C’est aussi un fruit de la civilisation que de pouvoir écrire un pareil livre. Drieu la Rochelle est aussi loin que possible d’un mondain, d’un clerc de la tour d’ivoire. Curieux de son époque, il a pris position avec la plus extrême netteté, et depuis longtemps déjà. C’est bien avant la guerre, sa Chronique politique récemment parue nous le rappelle, qu’il posait le dilemme « Mourir en démocrates ou survivre en fascistes ». Il osait appeler le fascisme par son nom, en un temps où ce n’était pas la mode. On sait aujourd’hui dans quel sens il continue son action. Mais cette action ne l’empêche point de se livrer au jeu subtil et fort qu’est L’Homme à Cheval, si délicatement relié, certes, à nos problèmes, et pourtant au-dessus de leur dépouille et de leur apparence, comme la tragédie classique est au-dessus des passions humaines dont elle se nourrit. Elle ne l’empêche point de prendre plaisir à l’ironie qui accompagne l’aventure de don Jaime contée par un guitariste bolivien et plus de plaisir encore à la beauté des mots et à la ligne pure d’un chant. Et c’est elle, en définitive, qui donne à l’arrière-plan de cette tragi-comédie en costumes désuets les couleurs un peu désespérées, un peu amères, viriles, sarcastiques et poignantes, de la condition humaine.
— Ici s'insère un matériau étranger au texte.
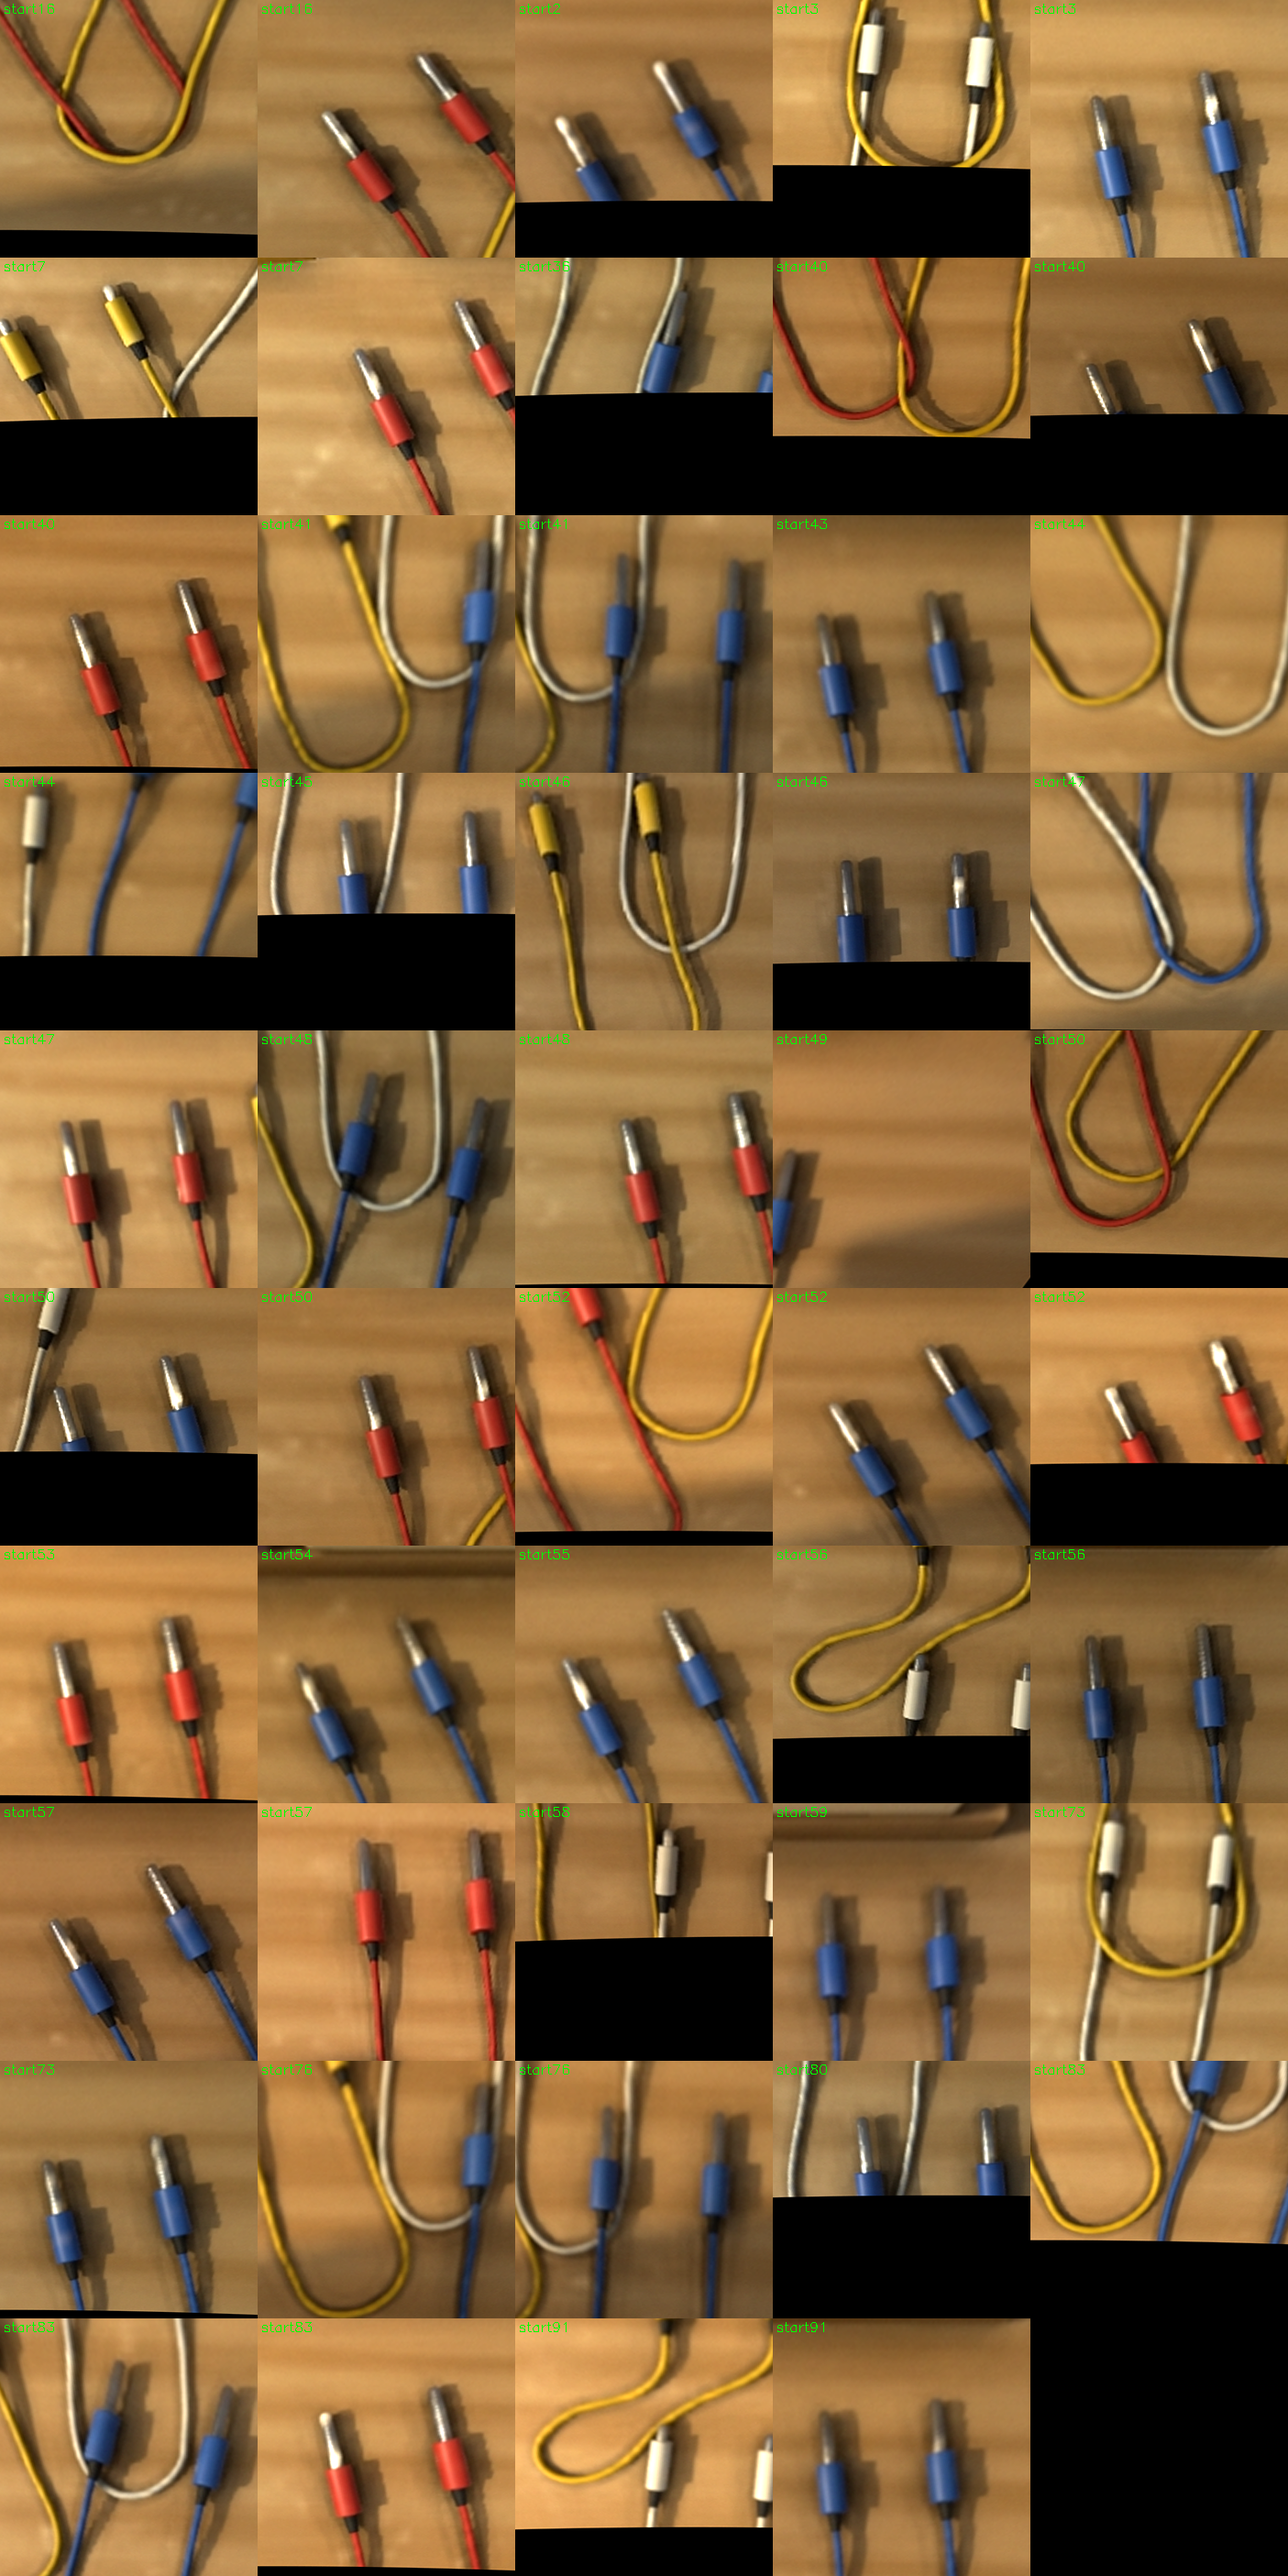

« … les hommes d’action ne sont importants que lorsqu’ils sont suffisamment hommes de pensée, et les hommes de pensée ne valent qu’à cause de l’embryon d’homme d’action qu’ils portent en eux » (p.191).
« Si l’Église défend les grands, la maçonnerie défend la bourgeoisie. […] La maçonnerie partage avec l’Église les responsabilités et les hypocrisies de la propriété » (p.194).
« … cette vie de la vie qu’on appelle l’honneur » (p. 207).
« Je n’ai jamais vu la dignité de l’homme que dans la sincérité de ses passions » (p. 210).
« Sa patrie est amère a celui qui a rêvé l’empire. Que nous est une patrie si elle n’est pas promesse d’empire ? » (p. 236).